我點點頭。
“但你又怕你的感情會給對方帶來困擾。”
“他是大姓,我和他有階層的鴻溝。”
醫生頓了頓,語氣溫和的說:“有沒有一種可能,是那個人他其實根本不在意這些。”
“就算他不在意我也不希望他因為我而承受社會的排斥,喜歡他,難道不就是希望他過得好嗎?”我緩緩訴說著,西蒙的臉一直出現在眼前。
我希望他好,哪怕這份好與我無關。
“但是如果他也喜歡你,那麼他的開心隻有你能給予,”醫生溫柔的笑著,“人生中最不用在意的就是彆人的眼光,為了討好彆人而改變自己那是最不劃算的,隻有自己真正快樂,才叫人生。”
我何嘗不知這個道理,可要實踐對我來說的確不容易。
“好了,時間也到了,你晚上睡前不妨想想,怎樣才是最好的做法,下周三再來告訴我,如何?”

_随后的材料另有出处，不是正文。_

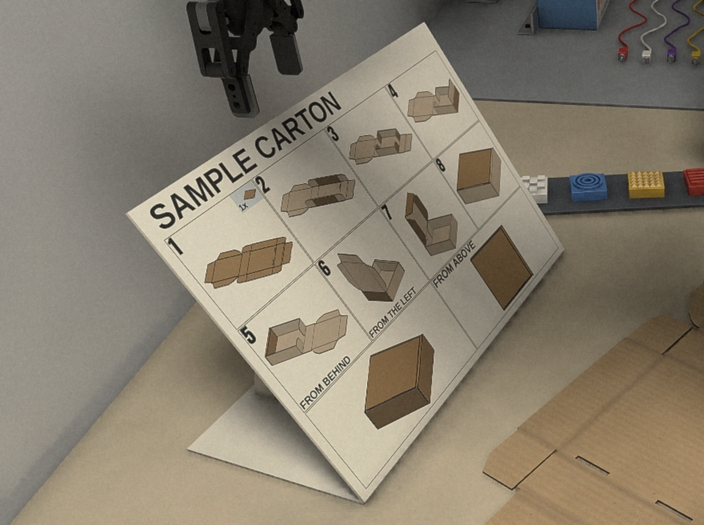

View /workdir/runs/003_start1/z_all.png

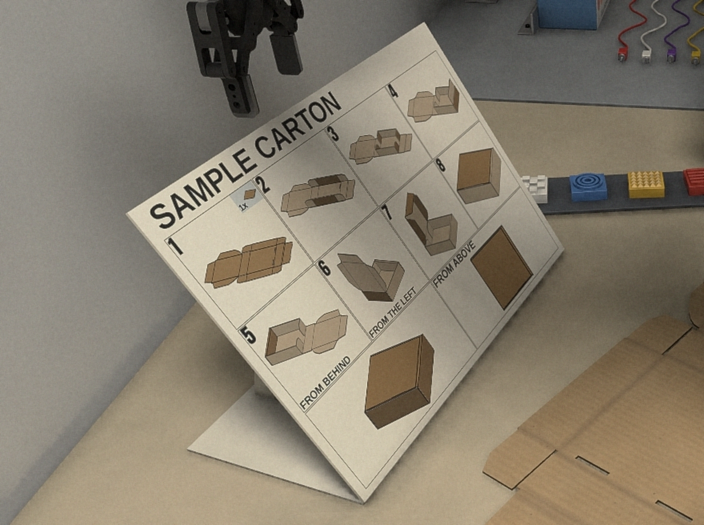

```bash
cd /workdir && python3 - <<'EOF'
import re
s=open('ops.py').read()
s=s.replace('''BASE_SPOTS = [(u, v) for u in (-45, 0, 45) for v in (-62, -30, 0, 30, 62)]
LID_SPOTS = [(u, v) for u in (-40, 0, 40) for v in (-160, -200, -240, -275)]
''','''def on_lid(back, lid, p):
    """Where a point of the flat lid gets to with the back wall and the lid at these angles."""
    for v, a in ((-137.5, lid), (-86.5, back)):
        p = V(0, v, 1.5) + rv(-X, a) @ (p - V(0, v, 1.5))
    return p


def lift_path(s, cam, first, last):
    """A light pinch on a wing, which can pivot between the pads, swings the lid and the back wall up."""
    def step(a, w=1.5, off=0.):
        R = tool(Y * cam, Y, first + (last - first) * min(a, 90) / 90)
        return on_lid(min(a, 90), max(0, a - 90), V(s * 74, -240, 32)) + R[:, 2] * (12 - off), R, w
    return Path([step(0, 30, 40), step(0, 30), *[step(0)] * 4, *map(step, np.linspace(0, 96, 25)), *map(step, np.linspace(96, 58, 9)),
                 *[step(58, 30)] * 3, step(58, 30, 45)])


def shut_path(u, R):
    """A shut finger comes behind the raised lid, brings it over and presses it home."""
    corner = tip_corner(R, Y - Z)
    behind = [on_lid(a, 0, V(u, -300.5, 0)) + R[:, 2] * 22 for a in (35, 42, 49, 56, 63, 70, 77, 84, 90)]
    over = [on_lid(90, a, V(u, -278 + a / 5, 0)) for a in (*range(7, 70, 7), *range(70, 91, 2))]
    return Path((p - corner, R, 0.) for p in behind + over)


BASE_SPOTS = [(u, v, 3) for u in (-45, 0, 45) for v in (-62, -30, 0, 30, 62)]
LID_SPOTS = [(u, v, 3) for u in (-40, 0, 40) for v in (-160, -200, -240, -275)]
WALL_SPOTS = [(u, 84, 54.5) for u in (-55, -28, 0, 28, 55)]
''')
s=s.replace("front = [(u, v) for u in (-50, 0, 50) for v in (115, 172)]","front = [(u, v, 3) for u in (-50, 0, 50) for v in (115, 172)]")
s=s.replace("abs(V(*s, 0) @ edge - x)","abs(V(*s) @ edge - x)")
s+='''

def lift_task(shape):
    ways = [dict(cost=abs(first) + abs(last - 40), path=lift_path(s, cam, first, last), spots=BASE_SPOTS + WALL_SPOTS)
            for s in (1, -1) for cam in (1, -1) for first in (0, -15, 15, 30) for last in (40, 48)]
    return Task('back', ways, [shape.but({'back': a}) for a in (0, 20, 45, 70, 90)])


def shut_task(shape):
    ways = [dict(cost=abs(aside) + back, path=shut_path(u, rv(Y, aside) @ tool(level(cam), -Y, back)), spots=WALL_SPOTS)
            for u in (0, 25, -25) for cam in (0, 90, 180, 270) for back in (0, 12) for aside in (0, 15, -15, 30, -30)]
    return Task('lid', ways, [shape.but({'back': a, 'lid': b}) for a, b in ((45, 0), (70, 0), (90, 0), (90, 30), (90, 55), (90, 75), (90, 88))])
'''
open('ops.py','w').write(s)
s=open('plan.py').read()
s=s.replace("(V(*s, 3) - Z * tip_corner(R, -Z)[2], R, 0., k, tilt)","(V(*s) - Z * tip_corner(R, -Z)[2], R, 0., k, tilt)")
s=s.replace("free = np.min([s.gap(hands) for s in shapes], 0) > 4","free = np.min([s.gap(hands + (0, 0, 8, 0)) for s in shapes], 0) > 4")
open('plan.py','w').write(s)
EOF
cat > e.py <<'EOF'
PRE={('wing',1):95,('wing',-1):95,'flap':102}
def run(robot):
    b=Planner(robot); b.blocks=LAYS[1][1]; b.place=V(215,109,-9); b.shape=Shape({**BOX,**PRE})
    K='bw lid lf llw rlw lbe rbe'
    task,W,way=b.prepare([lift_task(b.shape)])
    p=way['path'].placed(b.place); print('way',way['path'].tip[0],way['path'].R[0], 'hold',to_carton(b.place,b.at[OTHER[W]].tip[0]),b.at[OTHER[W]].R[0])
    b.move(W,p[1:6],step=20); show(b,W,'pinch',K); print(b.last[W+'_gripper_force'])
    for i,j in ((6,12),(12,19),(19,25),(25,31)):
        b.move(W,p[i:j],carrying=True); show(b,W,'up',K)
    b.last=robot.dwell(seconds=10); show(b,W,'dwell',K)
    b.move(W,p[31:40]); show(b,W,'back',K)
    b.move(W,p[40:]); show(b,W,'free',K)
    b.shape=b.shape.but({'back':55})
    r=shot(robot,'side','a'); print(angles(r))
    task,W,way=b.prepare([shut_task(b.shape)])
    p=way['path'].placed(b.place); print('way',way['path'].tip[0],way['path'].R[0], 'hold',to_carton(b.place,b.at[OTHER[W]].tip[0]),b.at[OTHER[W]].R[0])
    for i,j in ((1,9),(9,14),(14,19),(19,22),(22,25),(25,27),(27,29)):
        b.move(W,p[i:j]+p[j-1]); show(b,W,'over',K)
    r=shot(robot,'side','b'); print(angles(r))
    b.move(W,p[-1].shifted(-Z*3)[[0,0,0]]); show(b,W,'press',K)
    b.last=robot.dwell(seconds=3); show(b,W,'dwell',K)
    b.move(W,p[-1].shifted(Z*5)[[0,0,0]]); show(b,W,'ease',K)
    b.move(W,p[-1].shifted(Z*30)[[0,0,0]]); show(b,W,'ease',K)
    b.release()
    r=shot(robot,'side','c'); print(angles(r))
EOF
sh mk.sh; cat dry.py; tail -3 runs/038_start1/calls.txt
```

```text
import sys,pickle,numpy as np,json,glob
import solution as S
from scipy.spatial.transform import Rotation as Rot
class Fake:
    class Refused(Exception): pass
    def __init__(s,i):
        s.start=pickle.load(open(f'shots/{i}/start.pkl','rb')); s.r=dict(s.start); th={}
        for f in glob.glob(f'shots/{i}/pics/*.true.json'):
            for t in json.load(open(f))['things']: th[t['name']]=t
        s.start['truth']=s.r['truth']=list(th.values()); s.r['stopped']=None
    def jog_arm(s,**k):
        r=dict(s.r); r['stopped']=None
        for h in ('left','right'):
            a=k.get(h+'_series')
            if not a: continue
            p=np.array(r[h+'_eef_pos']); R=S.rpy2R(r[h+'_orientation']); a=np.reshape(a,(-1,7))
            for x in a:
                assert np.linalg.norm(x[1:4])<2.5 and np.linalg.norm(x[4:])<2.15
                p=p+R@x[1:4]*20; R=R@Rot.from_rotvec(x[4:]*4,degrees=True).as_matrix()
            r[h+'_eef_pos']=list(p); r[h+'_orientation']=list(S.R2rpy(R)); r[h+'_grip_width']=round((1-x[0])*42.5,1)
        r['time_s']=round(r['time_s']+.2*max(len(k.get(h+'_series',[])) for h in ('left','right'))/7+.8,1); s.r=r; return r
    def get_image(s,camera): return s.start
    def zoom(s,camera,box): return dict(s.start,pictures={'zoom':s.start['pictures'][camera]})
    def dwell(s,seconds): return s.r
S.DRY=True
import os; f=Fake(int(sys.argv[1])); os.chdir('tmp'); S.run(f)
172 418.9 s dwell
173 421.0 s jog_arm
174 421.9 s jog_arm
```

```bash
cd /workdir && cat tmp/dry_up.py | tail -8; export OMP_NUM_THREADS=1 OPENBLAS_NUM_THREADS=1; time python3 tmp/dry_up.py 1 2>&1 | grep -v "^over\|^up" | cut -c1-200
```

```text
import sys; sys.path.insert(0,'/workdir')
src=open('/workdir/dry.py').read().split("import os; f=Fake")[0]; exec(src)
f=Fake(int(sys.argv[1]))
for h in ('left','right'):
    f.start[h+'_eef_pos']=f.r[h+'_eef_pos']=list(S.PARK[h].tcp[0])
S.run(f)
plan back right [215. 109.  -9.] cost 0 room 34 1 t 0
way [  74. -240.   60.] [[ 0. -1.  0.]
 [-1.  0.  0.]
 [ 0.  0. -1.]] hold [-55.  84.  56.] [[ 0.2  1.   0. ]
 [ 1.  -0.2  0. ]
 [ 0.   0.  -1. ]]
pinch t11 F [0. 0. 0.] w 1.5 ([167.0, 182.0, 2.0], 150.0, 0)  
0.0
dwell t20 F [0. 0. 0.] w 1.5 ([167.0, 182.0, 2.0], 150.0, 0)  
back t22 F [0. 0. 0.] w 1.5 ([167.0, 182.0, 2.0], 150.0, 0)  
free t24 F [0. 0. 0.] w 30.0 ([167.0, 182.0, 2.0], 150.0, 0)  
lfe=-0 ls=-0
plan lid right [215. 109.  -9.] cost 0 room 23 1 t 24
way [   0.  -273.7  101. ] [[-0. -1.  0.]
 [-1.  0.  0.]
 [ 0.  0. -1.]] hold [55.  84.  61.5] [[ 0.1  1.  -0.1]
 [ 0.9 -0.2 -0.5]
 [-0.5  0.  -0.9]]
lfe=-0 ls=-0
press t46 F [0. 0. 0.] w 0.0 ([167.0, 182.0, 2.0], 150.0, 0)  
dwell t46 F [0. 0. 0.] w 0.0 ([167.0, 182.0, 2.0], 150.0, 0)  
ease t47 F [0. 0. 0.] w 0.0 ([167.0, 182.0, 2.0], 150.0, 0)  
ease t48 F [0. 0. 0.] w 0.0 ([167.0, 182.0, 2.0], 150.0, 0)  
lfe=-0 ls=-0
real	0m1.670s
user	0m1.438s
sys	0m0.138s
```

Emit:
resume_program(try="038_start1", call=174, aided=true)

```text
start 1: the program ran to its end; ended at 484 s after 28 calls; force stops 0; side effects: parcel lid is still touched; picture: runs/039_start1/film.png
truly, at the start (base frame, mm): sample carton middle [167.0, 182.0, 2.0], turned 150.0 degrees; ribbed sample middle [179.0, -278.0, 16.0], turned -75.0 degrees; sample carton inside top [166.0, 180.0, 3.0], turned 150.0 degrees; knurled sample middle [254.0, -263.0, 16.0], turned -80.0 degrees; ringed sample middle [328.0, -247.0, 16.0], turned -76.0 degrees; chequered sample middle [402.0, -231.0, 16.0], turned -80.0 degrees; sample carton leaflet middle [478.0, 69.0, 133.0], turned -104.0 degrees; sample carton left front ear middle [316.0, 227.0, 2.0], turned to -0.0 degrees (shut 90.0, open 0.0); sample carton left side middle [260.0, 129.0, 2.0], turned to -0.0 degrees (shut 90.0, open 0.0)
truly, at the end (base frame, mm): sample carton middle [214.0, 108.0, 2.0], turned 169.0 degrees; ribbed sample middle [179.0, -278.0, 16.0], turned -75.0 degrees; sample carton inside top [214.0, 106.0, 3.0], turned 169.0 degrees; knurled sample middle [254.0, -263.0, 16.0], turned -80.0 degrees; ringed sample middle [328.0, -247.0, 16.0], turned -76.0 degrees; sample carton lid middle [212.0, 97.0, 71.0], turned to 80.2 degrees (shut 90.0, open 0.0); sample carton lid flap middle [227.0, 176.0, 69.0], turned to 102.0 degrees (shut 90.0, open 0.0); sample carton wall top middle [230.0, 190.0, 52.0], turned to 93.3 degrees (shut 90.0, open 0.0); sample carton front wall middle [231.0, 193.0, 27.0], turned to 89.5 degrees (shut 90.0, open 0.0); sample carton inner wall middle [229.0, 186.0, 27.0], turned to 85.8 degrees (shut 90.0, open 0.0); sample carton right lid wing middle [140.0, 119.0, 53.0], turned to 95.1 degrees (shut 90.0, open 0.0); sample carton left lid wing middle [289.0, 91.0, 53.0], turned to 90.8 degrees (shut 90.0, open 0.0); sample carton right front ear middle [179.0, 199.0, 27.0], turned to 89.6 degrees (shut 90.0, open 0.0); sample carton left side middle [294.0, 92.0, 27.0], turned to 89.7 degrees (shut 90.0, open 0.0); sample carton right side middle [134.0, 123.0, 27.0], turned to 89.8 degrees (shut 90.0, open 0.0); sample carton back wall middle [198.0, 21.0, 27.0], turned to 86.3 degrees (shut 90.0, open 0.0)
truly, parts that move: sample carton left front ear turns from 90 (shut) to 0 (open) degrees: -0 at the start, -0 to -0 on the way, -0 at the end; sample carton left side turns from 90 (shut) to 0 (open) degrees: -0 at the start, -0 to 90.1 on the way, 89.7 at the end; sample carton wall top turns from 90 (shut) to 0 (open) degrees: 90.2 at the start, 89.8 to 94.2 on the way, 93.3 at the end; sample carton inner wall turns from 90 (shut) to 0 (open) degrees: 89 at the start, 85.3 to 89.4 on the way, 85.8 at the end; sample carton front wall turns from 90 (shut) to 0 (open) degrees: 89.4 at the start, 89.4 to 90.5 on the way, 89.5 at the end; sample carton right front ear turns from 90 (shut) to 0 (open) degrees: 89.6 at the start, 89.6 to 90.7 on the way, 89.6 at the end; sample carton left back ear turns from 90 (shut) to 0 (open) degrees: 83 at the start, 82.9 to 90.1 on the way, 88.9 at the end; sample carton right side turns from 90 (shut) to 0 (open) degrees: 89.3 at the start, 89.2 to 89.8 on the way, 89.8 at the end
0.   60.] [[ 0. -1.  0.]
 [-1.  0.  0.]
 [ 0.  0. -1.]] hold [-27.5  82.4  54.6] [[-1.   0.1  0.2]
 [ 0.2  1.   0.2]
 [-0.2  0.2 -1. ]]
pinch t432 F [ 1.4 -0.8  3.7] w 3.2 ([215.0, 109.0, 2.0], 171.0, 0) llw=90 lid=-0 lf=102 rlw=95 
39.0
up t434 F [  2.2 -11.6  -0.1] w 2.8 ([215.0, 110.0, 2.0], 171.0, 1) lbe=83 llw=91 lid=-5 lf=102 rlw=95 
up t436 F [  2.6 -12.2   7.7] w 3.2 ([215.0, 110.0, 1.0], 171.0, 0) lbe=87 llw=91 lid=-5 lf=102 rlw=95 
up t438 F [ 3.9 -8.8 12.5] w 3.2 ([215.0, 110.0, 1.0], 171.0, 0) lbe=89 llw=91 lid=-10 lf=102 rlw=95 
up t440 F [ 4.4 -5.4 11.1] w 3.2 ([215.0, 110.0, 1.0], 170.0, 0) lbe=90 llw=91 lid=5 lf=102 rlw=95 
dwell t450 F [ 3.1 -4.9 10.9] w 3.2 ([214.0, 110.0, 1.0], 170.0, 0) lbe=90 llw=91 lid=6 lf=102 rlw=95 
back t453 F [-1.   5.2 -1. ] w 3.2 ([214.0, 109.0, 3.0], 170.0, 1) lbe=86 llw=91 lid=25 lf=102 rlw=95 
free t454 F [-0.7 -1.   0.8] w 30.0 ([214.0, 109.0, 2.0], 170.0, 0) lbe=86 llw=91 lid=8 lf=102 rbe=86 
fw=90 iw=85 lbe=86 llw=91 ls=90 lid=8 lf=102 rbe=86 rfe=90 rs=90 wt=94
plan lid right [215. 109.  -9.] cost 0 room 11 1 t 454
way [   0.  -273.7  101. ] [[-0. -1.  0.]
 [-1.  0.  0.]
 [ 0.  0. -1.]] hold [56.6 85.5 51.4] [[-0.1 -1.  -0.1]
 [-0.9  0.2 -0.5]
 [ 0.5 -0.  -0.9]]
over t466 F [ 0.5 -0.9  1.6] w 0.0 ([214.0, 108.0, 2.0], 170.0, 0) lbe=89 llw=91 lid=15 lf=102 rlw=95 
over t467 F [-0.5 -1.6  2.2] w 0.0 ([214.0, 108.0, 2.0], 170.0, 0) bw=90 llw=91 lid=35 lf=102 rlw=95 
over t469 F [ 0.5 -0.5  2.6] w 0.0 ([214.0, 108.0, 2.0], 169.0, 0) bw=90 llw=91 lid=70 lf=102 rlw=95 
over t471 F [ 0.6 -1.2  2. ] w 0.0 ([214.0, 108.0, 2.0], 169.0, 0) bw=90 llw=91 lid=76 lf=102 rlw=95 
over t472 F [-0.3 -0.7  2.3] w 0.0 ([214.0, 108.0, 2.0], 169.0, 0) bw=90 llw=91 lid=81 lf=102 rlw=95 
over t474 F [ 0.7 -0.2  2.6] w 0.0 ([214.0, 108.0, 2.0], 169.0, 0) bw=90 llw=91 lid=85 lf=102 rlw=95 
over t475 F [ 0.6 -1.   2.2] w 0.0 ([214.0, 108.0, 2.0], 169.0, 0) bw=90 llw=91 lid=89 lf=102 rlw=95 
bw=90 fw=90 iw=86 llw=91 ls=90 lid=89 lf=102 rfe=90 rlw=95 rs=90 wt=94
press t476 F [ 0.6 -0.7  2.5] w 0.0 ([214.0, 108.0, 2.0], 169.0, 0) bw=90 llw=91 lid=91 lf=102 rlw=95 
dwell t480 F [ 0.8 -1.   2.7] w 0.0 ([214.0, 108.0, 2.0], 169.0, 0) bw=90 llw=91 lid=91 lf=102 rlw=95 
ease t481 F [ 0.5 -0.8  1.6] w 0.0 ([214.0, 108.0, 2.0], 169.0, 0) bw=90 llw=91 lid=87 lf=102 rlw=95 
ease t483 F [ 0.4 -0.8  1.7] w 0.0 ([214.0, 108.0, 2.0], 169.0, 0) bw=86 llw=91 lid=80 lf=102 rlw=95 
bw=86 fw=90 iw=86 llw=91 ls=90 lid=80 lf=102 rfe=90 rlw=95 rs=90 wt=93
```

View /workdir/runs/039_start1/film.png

出了心理谘詢室,我也沒胃口吃飯,便昏昏沉沉的回宿舍休息。
我撲倒在床上,感覺身心都極其疲憊,心理醫生的話一直縈繞在耳邊。
我抱緊被子,不由抬手摸摸自己的下巴,臉頰,眼前浮現出西蒙的臉,就好像他還在溫柔的輕撫我一般。他碧玉般的眼眸是溫柔的漩渦,似雲團般柔軟又純淨,偶爾露出的微笑總能觸動我的心扉。
他對我來說是肮臟戰場上一塊堅硬潔淨的翡翠。
我更加確定,我喜歡西蒙。
隻是,這份喜歡到底值不值得宣之於口。
……
夏天很快就過去了,夏天結束之前我結束了高破甲的學員訓練,在我以為西蒙會被調走時他竟然留在了軍營繼續擔任教官,而我竟然也沒有被調走。
秋天來臨之前管月的調配令終於是下來了,她歡歡喜喜的收拾東西,坐上了遠離戰火的列車。
我在軍營門口望著她的身影漸漸變小,心中的羨慕竟不似從前濃烈,因為這個地方有了我牽掛的人,我想留在這裡,保護他。
我還是沒有勇氣對西蒙說清,西蒙似乎也不急,每當我猶豫時總是溫柔的摸摸我的頭,告訴我他會等。我們就一直保持著這種微妙的關係進入了冬天。
轉眼到了十一月,冰冷的海風順著海岸刮到摩西,摩西冬季多雨,陰冷潮濕的氣候讓戰場都更殘酷幾分。
“我們接到情報,明天早上四點會有一批軍資從今羲自由聯眾國的後方運往前線,會途徑西北戰區的愛爾蘭島,此時前線的戰況十分焦灼,要是這批軍資被運到,會對我軍造成重創。所以,我們本次的任務就是劫持這批軍資。”
我看著手中儲存儀裡的資料,對著冰涼的手哈了一口暖氣。
“此次行動,高破甲部隊也要參與並且是主力,讓金羲自由聯眾國的混蛋看看,勝利的天平永遠是倒向我們尤諾彌亞的!”長官在台上激動的說著。
但我總感覺這批軍資怪怪的。有炮彈,有藥品,甚至還有高破甲,但卻不是航空運輸。前線戰場在海邊,海運豈不是目標更大,機動性更小。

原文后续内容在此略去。